A man who had been shouting at people on a New York subway train died after fellow passengers tackled him and one put him in a chokehold that lasted until his body went limp, US police said.
Jordan Neely, 30, died from compression of the neck, according to the city’s medical examiner.
Mr Neely was known to some New Yorkers as a Michael Jackson impersonator who regularly danced in the Times Square transit hub.
On Monday afternoon, he was yelling and pacing back and forth on a train in Manhattan, witnesses and police said, when he was restrained by at least three people, including a US Marine veteran who pulled one arm tightly around his neck.
A second passenger pinned Mr Neely’s arms while a third person held down his shoulder.
It was unclear why the group had moved to restrain him.
Mr Neely, who is black, lost consciousness during the struggle. Paramedics and police arrived after the train stopped at a station but he was pronounced dead at a Manhattan hospital shortly afterwards.
The 24-year-old Marine veteran, who appeared to be white, was taken into custody and released without charges. His name has not been released publicly.

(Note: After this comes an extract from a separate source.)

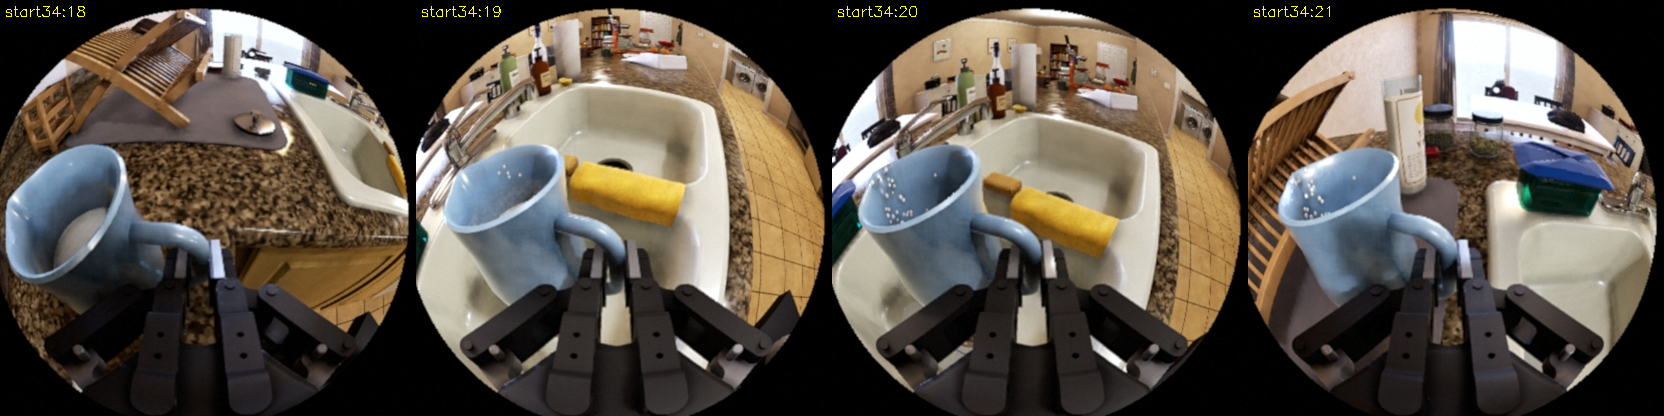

The medical examiner’s office classified Mr Neely’s death as a homicide and the manner as a chokehold but noted that any determination about criminal culpability would be left to the legal system.
The Manhattan district attorney’s office said it is investigating.
“As part of our rigorous ongoing investigation, we will review the medical examiner’s report, assess all available video and photo footage, identify and interview as many witnesses as possible, and obtain additional medical records,” a spokesperson for the DA said.
A group of protesters gathered on Wednesday afternoon in the station where Mr Neely died to call for an arrest. Kyle Ishmael, a 38-year-old Harlem resident, said the video of the incident left him feeling “disgusted”.
“I couldn’t believe this was happening on my subway in my city that I grew up in,” he said.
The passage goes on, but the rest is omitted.